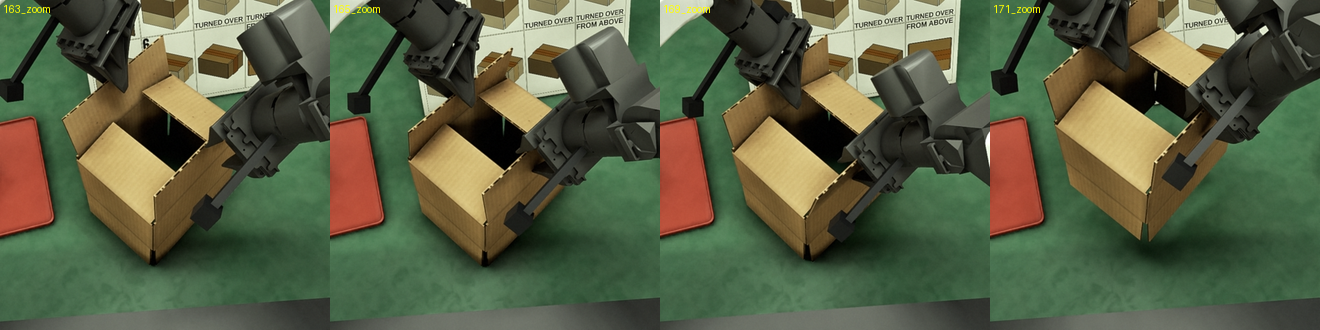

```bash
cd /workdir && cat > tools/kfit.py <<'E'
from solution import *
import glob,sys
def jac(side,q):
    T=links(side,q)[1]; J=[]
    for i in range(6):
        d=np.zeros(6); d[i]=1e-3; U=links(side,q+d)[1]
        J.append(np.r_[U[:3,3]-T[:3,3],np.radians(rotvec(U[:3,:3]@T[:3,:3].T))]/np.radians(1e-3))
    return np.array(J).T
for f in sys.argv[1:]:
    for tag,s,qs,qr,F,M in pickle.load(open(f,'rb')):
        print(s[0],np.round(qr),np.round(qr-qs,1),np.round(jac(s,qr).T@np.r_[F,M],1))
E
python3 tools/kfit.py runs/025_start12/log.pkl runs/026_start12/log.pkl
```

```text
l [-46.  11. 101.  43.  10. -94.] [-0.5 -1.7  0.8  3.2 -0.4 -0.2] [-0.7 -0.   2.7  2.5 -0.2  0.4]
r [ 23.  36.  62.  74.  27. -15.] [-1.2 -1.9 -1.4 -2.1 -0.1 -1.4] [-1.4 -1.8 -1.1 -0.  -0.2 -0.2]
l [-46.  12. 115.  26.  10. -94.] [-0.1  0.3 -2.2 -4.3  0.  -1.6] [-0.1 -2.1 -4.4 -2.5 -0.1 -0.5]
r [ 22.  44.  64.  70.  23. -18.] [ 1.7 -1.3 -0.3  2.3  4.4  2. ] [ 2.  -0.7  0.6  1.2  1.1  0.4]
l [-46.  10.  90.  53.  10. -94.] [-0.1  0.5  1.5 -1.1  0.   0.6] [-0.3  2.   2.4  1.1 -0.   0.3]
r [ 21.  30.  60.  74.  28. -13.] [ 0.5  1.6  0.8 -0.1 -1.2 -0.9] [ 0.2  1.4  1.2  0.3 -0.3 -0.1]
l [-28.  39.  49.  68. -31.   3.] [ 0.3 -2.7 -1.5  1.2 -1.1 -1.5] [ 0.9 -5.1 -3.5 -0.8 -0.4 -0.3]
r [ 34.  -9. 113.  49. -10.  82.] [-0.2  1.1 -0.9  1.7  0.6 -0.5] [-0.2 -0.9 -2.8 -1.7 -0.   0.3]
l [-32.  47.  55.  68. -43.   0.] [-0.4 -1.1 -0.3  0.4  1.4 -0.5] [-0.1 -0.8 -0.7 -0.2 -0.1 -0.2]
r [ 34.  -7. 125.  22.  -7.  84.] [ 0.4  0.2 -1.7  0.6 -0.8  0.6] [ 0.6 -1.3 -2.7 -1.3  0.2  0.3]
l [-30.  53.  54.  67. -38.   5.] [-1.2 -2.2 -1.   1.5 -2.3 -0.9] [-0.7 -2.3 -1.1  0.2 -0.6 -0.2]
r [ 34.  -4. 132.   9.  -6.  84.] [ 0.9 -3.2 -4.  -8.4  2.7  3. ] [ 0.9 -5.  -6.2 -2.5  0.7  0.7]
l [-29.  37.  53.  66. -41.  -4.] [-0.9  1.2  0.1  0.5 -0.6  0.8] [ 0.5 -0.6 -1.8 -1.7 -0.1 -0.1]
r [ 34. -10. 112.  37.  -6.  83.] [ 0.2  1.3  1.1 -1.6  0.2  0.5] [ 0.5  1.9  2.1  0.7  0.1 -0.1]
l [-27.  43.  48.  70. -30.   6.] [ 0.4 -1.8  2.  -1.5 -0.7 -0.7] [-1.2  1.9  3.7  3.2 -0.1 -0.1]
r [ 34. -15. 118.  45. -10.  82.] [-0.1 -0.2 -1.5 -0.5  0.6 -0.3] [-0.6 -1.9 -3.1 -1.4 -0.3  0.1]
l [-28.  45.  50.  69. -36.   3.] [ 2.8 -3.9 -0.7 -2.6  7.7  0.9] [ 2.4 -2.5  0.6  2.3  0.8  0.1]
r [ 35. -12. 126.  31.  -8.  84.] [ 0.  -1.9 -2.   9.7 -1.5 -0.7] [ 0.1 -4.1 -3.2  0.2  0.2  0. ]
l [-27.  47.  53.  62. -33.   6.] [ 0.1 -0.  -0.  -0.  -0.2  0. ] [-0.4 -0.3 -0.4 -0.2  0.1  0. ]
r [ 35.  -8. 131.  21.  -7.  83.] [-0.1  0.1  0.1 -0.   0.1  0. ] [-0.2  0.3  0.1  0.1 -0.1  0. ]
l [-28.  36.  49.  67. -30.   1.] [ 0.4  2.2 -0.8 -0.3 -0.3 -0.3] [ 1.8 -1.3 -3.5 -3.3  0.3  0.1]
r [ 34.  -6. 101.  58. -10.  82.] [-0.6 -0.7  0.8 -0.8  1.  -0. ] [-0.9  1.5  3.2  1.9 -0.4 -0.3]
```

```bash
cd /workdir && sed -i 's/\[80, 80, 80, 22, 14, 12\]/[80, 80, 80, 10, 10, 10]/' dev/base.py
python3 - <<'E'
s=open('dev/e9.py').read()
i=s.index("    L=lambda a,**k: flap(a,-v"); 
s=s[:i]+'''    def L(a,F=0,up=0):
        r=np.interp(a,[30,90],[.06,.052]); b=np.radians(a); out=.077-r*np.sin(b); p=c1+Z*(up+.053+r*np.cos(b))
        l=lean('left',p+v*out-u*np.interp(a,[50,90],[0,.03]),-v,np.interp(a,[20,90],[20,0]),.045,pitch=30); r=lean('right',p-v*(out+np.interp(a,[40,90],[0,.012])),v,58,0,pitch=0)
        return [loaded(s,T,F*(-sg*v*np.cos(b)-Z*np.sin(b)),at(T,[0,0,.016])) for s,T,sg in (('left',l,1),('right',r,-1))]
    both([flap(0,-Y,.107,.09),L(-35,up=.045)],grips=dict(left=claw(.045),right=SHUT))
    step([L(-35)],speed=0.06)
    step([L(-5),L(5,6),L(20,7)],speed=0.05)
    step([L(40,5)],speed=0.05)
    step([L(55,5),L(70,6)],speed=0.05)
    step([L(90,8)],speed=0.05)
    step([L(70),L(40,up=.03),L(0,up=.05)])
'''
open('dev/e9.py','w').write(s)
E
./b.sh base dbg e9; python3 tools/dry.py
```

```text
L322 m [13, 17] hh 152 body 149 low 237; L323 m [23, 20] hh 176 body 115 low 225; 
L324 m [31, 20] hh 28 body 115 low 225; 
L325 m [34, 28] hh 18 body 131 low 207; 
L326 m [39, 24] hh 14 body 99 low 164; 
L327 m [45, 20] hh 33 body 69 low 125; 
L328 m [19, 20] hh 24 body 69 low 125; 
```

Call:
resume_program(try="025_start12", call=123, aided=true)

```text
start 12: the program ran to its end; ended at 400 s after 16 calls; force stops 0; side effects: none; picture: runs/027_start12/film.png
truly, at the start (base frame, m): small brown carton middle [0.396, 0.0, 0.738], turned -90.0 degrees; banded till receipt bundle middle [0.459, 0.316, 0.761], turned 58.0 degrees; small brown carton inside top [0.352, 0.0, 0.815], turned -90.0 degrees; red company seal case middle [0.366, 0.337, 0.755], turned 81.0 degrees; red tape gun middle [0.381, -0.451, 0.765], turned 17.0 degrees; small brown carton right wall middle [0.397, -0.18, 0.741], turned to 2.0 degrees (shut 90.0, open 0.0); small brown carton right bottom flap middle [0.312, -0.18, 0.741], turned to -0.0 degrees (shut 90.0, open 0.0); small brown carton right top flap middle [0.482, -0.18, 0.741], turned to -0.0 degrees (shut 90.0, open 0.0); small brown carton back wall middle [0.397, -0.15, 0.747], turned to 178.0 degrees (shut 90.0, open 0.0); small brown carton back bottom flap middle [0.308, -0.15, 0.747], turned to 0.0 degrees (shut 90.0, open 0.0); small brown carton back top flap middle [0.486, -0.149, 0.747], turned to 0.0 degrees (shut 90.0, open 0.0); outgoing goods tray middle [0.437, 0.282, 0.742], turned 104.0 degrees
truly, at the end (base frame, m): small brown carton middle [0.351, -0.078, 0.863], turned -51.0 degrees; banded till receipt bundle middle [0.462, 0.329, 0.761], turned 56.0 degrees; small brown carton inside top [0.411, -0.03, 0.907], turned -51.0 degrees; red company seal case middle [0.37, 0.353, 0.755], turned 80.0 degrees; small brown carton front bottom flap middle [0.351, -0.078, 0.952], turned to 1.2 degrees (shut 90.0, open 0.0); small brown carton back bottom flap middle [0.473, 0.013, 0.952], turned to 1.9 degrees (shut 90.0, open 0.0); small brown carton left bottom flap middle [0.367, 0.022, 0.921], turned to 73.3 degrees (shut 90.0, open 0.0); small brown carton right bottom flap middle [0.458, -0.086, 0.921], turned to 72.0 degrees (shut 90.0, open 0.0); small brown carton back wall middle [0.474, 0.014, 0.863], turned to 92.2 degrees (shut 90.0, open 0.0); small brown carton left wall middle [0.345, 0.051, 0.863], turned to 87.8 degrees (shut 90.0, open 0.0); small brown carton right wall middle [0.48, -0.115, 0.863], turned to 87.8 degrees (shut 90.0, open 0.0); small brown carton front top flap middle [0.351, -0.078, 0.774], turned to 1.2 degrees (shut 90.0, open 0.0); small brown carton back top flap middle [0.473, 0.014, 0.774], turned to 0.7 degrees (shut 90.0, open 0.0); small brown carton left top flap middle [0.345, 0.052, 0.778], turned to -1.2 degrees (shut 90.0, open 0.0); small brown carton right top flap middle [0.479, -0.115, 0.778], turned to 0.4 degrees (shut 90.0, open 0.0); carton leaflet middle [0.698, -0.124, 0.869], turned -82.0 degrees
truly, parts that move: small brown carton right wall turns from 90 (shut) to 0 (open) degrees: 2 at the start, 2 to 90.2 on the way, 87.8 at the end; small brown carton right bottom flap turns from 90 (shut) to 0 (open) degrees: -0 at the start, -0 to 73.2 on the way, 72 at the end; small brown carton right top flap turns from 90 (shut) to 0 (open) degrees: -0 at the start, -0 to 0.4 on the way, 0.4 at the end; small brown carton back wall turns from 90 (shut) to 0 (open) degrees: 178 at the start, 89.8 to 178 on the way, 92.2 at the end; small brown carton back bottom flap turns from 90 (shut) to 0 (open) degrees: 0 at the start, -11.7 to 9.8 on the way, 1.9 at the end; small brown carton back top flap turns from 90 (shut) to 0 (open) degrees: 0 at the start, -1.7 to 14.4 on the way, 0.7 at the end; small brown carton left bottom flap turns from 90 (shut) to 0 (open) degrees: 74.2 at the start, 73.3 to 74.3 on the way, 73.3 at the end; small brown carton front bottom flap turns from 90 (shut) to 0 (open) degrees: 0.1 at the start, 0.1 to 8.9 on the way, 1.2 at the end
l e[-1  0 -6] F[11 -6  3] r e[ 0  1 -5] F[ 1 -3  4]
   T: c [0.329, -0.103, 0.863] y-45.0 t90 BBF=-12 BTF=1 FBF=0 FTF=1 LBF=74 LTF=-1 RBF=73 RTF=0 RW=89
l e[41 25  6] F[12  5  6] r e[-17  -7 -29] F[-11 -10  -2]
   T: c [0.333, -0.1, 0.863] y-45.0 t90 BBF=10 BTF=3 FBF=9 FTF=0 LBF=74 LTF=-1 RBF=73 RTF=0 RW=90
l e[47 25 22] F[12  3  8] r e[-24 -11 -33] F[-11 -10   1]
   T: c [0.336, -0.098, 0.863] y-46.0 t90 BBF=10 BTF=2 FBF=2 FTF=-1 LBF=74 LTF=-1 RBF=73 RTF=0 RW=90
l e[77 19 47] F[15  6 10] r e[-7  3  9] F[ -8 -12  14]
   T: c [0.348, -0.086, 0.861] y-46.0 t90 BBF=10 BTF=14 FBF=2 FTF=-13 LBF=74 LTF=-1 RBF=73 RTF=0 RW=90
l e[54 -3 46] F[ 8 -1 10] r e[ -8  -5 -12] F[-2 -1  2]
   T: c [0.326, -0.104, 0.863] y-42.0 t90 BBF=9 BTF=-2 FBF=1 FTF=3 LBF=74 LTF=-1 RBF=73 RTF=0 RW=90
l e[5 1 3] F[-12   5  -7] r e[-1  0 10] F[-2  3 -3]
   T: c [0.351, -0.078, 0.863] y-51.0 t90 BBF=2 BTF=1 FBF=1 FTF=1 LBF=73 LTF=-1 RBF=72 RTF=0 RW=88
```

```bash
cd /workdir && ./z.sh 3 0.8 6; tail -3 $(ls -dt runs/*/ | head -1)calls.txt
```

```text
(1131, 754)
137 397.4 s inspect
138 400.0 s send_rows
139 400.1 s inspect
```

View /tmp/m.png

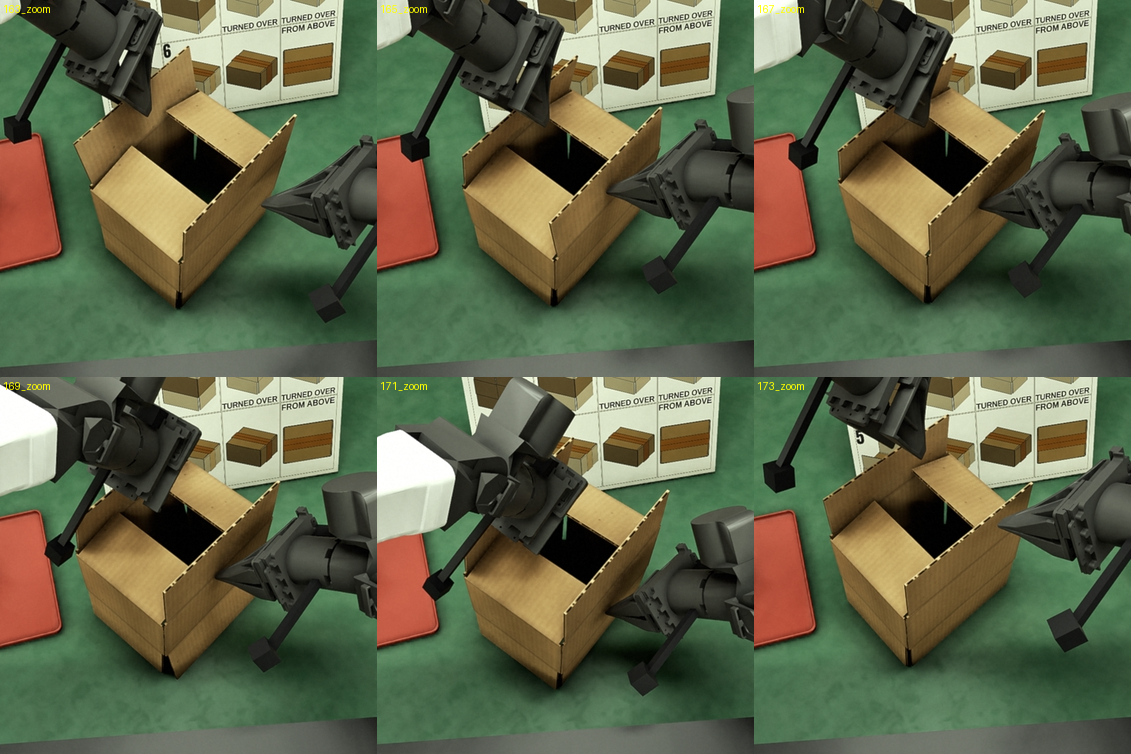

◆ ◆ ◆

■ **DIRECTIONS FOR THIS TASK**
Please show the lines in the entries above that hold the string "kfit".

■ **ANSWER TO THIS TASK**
cd /workdir && cat > tools/kfit.py <<'E'
python3 tools/kfit.py runs/025_start12/log.pkl runs/026_start12/log.pkl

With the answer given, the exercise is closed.